Empezó a tientas. Sabía que necesitaba sacar de dentro discursos duros. De niña leía compulsivamente en el cuartel donde se educó junto a su familia. Su padre, militar, no impidió esa necesidad y estudió arte dramático y psicología. Hoy es toda una outsider, inadaptada a conciencia, a veces impenetrable, dubitativa y juguetona. De lo único que no tiene dudas es de su equipo: el Real Madrid.

"Crees que ningún orden es capaz de controlar la mezquindaz del hombre"
"La exaltación de la humildad en guardiola me parece soberbia"

Del resto, vive en permanente conflicto, con el ansioso empuje que le proporciona la paradoja creativa. Cita a Unamuno y Homero. Shakespeare y la Biblia son sus dos guías principales. Se indigna y se carcajea a partes iguales. Ha creado espectáculos de premio, como El año de Ricardo y Mi relación con la comida, otros como Y cómo no se pudrió... Blancanieves, Y los peces salieron a combatir contra los hombres o Perro muerto en tintorería.
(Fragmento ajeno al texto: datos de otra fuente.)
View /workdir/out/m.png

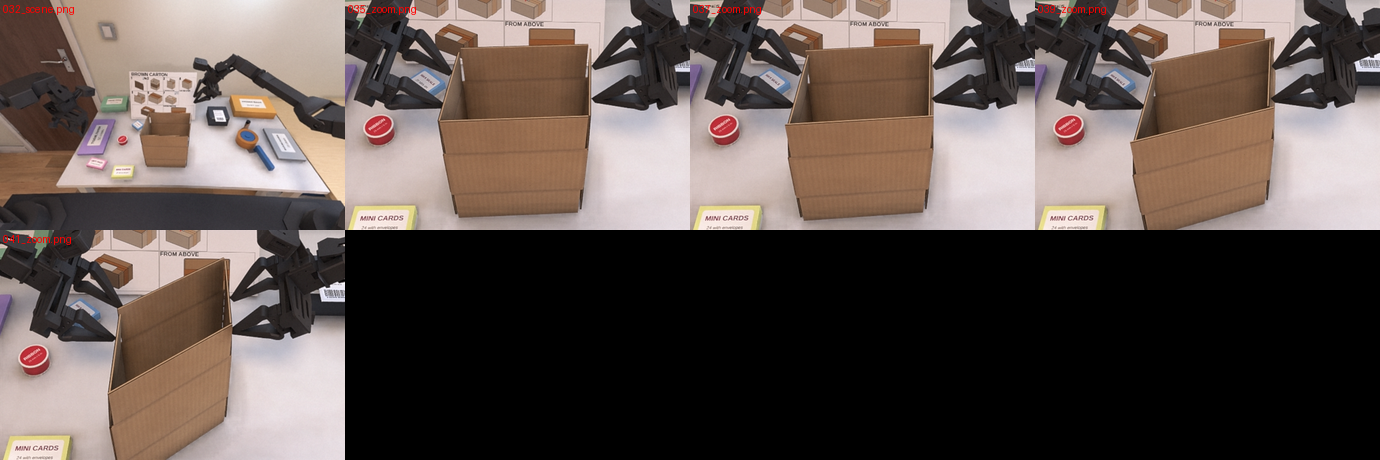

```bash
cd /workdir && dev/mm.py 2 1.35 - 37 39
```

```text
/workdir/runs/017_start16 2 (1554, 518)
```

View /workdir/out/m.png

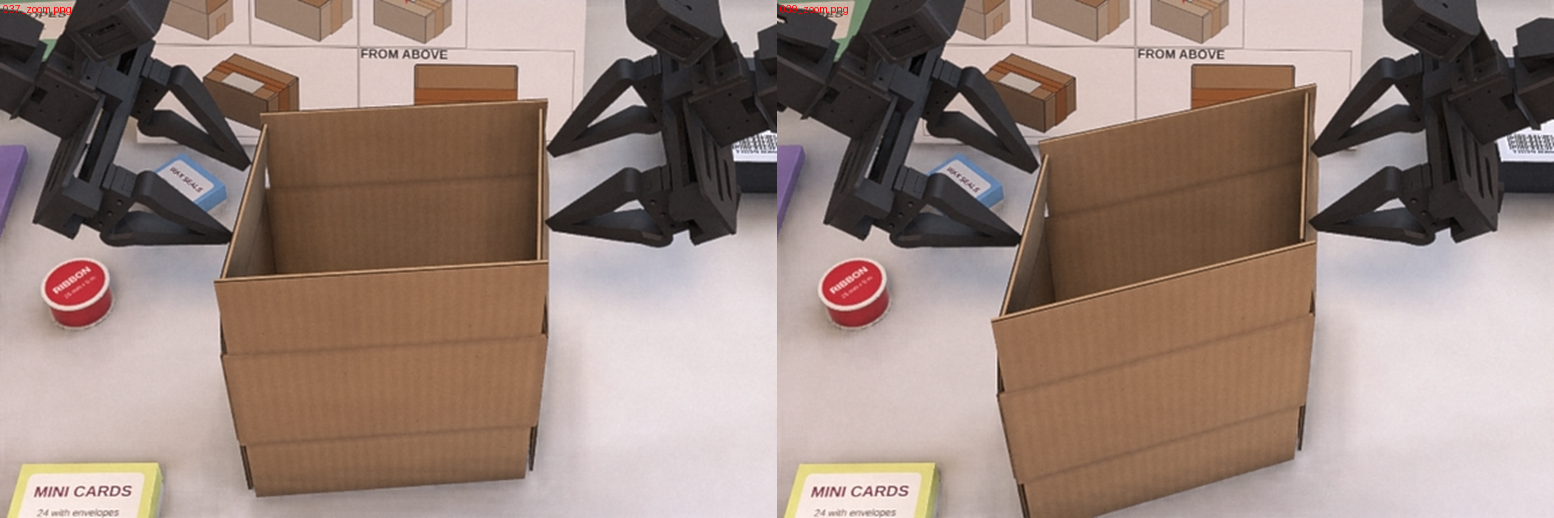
Desde hace cuatro años vive trotando por el mundo con sus obras, representadas con éxito en España y por Europa. Entra y sale del espejo con una habilidad desconcertante. De algo le vale el mote. Su Liddell se lo debe a Alicia. Pero Angélica no vive en el país de las maravillas, sino en el reino oscuro de la desesperanza.

Usted escribe todas sus obras, las interpreta, las dirige. ¿Qué nombre le damos a eso?

Yo tengo una necesidad compulsiva de expresar mis sentimientos y utilizo todos los medios a mi alcance.

¿Por qué en el teatro?

No sé por qué. Nunca se saben esas cosas. No sé si fue una elección, seguramente me sentía cómoda en un escenario. Escribía obras larguísimas con 13 años, dialogadas, espantosas, melodramas pesadísimos.

¿Melodramas? ¿Espantosos? ¿De qué iban? ¿Ya estaba obsesionada con Alicia? Su Liddell viene de ahí...

Bueno, pero eso es porque me hubiera gustado que me escribieran un libro así.

A falta de rapsodas así en su vida, usted se lo guisa y usted se lo come, ¿no?

Desde muy pequeña escribía diarios. Mi relación con la palabra es muy temprana. Leía muchísimo, incluso libros para adultos, desde el Reader's Digest hasta lo que encontrara. Era compulsiva. Yo procedo de una familia no muy culta y mi manera de rebelarme contra eso era leer.

¿Lo más subversivo que podía hacerse en un cuartel en pleno final del franquismo era leer?

Quizá yo tuviera esa intuición. A los siete o a los 12 años no sabes qué es subversivo o revulsivo, seguramente había un instinto de rebelión que me empujaba hacia la lectura.

Una infancia con siete años metida en el 'Reader's Digest' es rarita. ¿Qué más leía?

El libro que más recuerdo era el de la campaña de Napoleón en Egipto.

¿Bonito?

Muy bonito. O la biografía de María Antonieta... Siempre me apasionó ese personaje al que le cortaban la cabeza. Biografías, cultura de lectura popular, lo que había en una casa...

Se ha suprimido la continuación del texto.